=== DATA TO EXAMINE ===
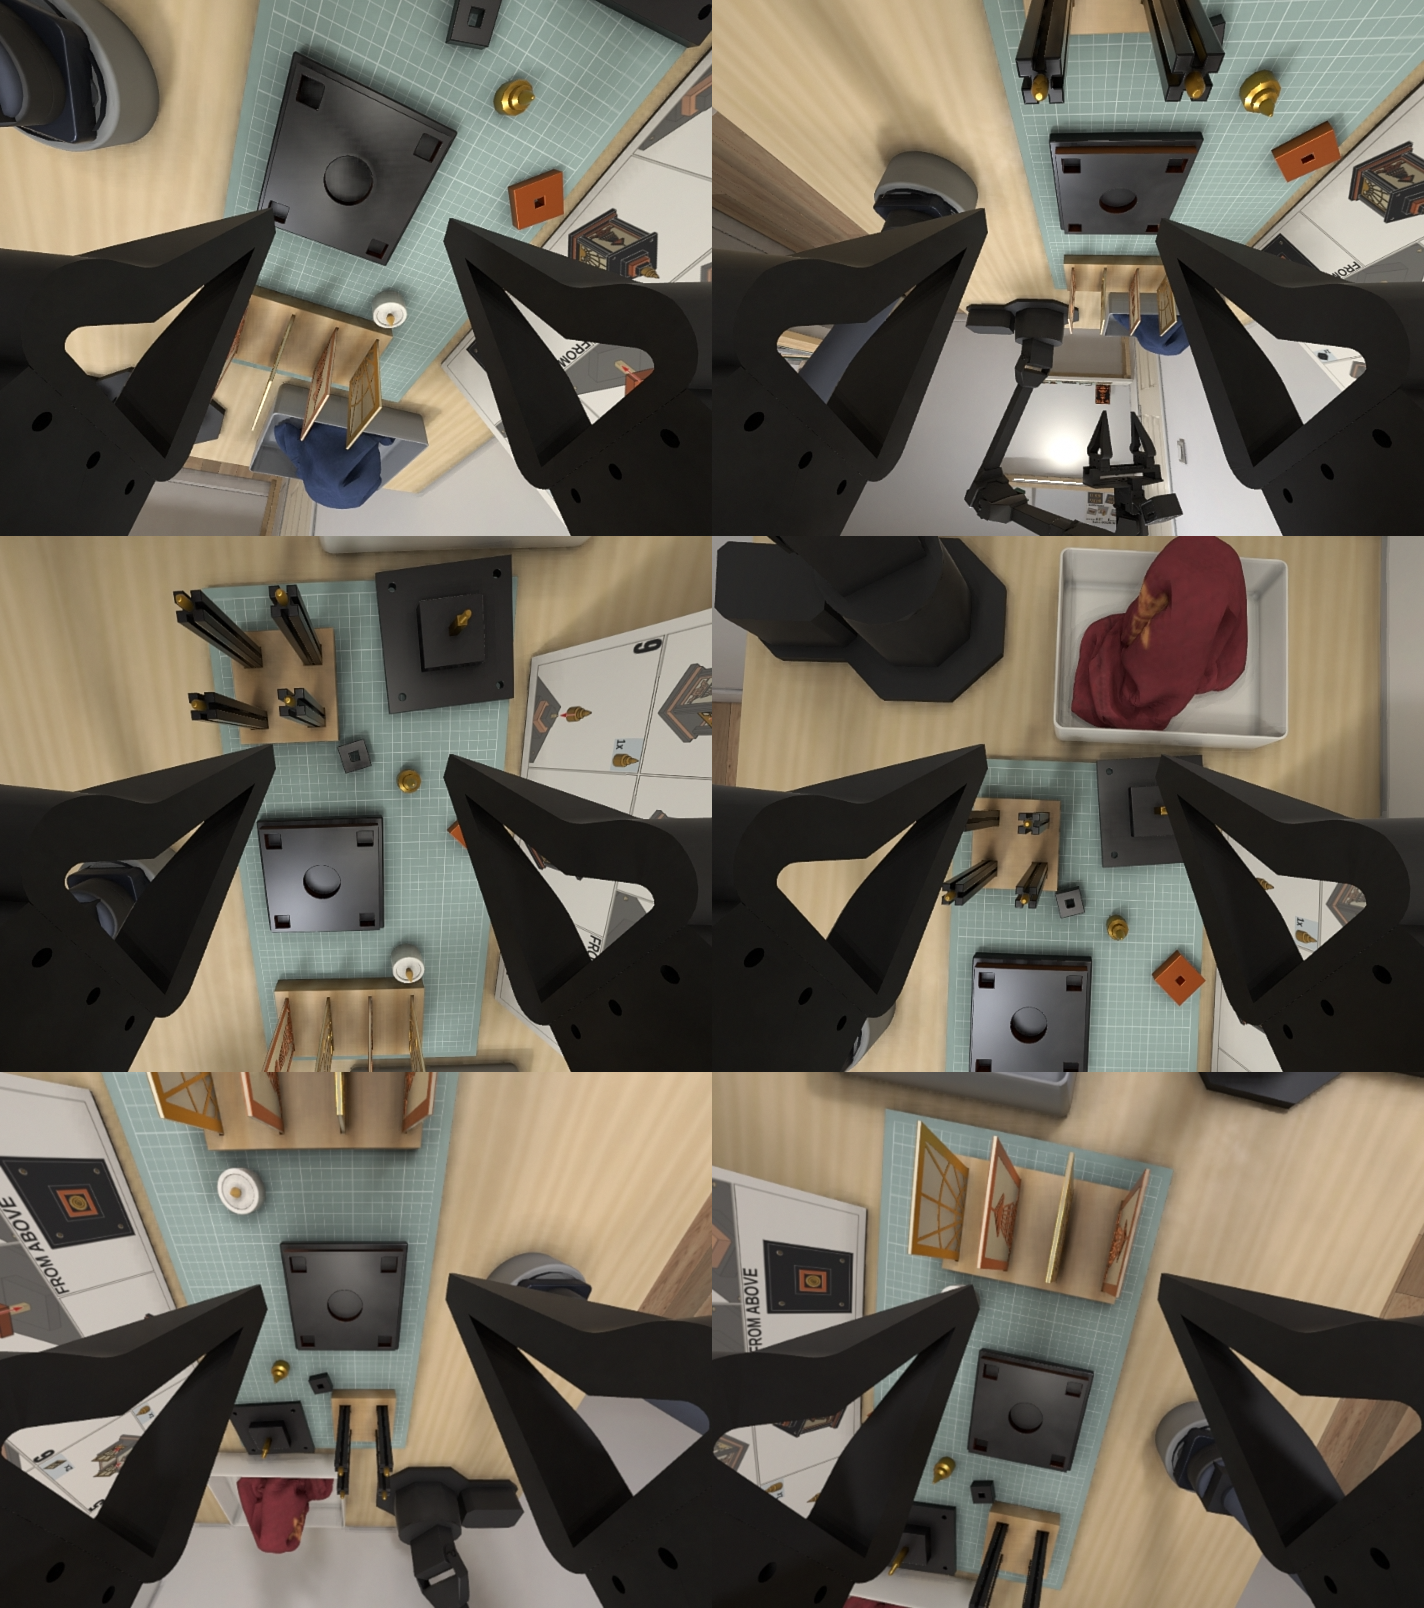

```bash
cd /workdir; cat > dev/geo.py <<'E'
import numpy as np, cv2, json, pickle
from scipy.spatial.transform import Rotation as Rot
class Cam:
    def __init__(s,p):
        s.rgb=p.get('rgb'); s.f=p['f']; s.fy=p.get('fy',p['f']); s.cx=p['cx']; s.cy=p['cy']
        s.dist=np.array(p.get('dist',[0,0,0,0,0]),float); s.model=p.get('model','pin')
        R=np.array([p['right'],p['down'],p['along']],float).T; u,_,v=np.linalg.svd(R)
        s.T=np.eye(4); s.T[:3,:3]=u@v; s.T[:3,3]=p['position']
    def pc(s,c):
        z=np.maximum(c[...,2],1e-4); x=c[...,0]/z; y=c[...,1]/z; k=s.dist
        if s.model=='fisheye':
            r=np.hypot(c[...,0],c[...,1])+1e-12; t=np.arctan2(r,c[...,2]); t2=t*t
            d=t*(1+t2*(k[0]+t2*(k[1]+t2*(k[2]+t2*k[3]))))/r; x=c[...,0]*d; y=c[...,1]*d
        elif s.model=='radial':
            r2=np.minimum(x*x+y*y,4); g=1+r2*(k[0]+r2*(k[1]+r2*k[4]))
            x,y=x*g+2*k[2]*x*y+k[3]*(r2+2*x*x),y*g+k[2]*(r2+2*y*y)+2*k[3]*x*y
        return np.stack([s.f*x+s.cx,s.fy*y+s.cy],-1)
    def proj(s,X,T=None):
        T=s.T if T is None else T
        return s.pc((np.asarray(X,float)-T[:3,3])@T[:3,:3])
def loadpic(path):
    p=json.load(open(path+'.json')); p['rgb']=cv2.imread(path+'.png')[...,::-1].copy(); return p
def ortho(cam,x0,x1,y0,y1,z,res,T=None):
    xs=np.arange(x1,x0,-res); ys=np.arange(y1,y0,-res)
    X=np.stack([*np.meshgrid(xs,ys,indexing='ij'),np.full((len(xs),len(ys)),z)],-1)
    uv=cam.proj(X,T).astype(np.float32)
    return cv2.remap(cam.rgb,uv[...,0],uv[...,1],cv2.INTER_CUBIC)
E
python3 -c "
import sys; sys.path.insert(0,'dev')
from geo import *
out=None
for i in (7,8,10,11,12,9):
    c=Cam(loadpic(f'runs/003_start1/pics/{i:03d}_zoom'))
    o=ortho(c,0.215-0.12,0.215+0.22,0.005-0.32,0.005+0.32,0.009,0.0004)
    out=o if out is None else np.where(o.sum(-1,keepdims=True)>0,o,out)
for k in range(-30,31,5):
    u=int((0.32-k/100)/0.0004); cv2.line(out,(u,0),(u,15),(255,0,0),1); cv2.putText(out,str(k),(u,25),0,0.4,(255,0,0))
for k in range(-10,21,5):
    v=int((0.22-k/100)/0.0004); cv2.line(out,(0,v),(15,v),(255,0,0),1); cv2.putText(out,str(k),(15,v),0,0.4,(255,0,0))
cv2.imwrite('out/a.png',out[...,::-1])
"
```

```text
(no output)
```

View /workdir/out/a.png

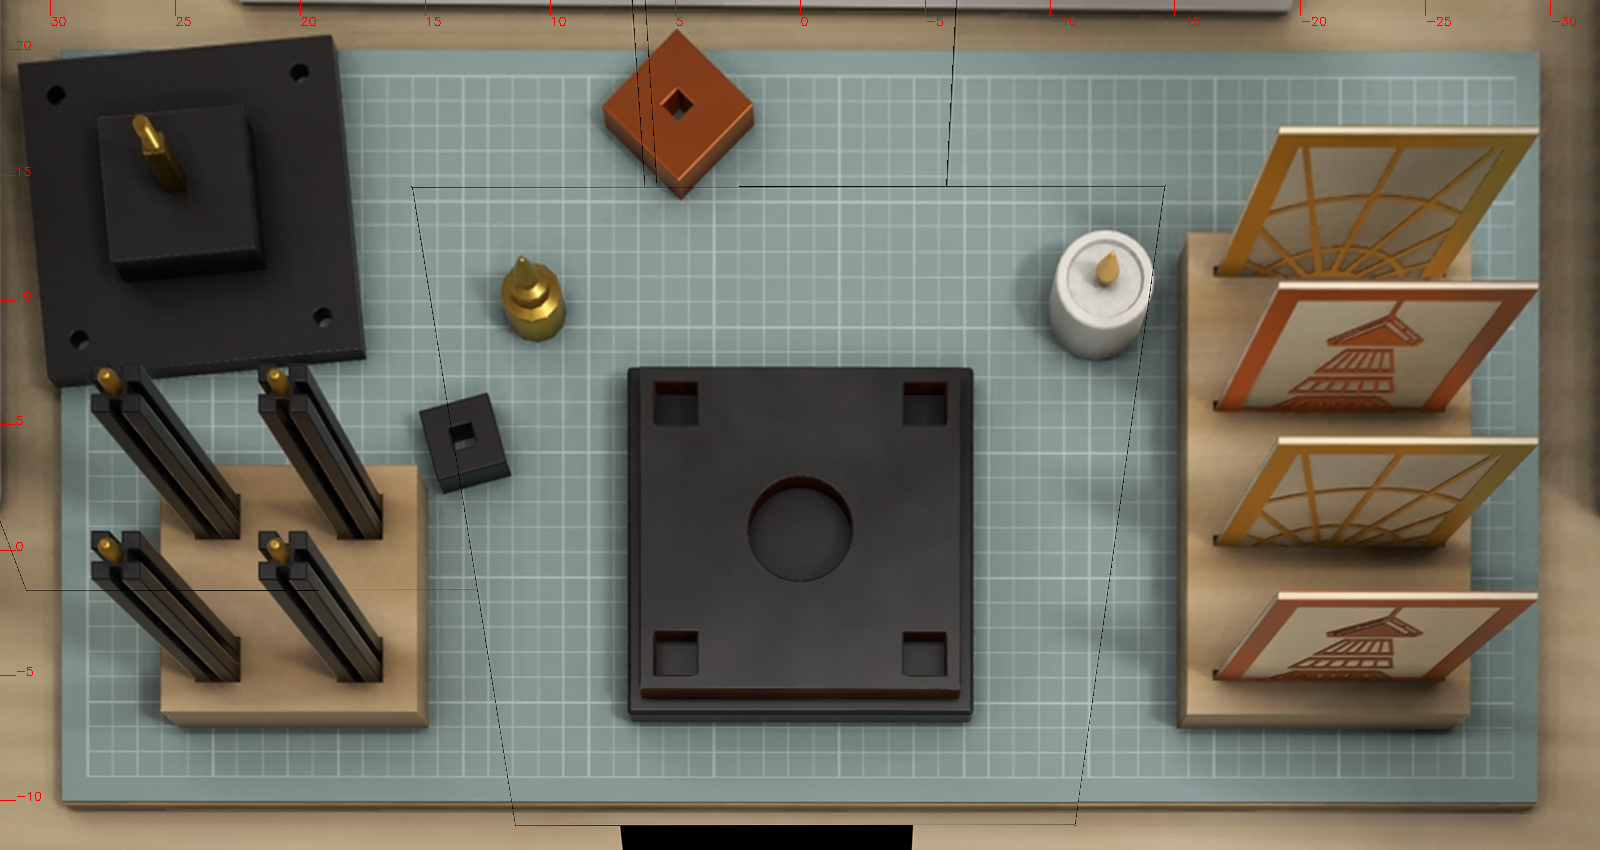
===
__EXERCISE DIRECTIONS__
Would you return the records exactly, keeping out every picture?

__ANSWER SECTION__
```bash
cd /workdir; cat > dev/geo.py <<'E'
import numpy as np, cv2, json, pickle
from scipy.spatial.transform import Rotation as Rot
class Cam:
    def __init__(s,p):
        s.rgb=p.get('rgb'); s.f=p['f']; s.fy=p.get('fy',p['f']); s.cx=p['cx']; s.cy=p['cy']
        s.dist=np.array(p.get('dist',[0,0,0,0,0]),float); s.model=p.get('model','pin')
        R=np.array([p['right'],p['down'],p['along']],float).T; u,_,v=np.linalg.svd(R)
        s.T=np.eye(4); s.T[:3,:3]=u@v; s.T[:3,3]=p['position']
    def pc(s,c):
        z=np.maximum(c[...,2],1e-4); x=c[...,0]/z; y=c[...,1]/z; k=s.dist
        if s.model=='fisheye':
            r=np.hypot(c[...,0],c[...,1])+1e-12; t=np.arctan2(r,c[...,2]); t2=t*t
            d=t*(1+t2*(k[0]+t2*(k[1]+t2*(k[2]+t2*k[3]))))/r; x=c[...,0]*d; y=c[...,1]*d
        elif s.model=='radial':
            r2=np.minimum(x*x+y*y,4); g=1+r2*(k[0]+r2*(k[1]+r2*k[4]))
            x,y=x*g+2*k[2]*x*y+k[3]*(r2+2*x*x),y*g+k[2]*(r2+2*y*y)+2*k[3]*x*y
        return np.stack([s.f*x+s.cx,s.fy*y+s.cy],-1)
    def proj(s,X,T=None):
        T=s.T if T is None else T
        return s.pc((np.asarray(X,float)-T[:3,3])@T[:3,:3])
def loadpic(path):
    p=json.load(open(path+'.json')); p['rgb']=cv2.imread(path+'.png')[...,::-1].copy(); return p
def ortho(cam,x0,x1,y0,y1,z,res,T=None):
    xs=np.arange(x1,x0,-res); ys=np.arange(y1,y0,-res)
    X=np.stack([*np.meshgrid(xs,ys,indexing='ij'),np.full((len(xs),len(ys)),z)],-1)
    uv=cam.proj(X,T).astype(np.float32)
    return cv2.remap(cam.rgb,uv[...,0],uv[...,1],cv2.INTER_CUBIC)
E
python3 -c "
import sys; sys.path.insert(0,'dev')
from geo import *
out=None
for i in (7,8,10,11,12,9):
    c=Cam(loadpic(f'runs/003_start1/pics/{i:03d}_zoom'))
    o=ortho(c,0.215-0.12,0.215+0.22,0.005-0.32,0.005+0.32,0.009,0.0004)
    out=o if out is None else np.where(o.sum(-1,keepdims=True)>0,o,out)
for k in range(-30,31,5):
    u=int((0.32-k/100)/0.0004); cv2.line(out,(u,0),(u,15),(255,0,0),1); cv2.putText(out,str(k),(u,25),0,0.4,(255,0,0))
for k in range(-10,21,5):
    v=int((0.22-k/100)/0.0004); cv2.line(out,(0,v),(15,v),(255,0,0),1); cv2.putText(out,str(k),(15,v),0,0.4,(255,0,0))
cv2.imwrite('out/a.png',out[...,::-1])
"
```

```text
(no output)
```

View /workdir/out/a.png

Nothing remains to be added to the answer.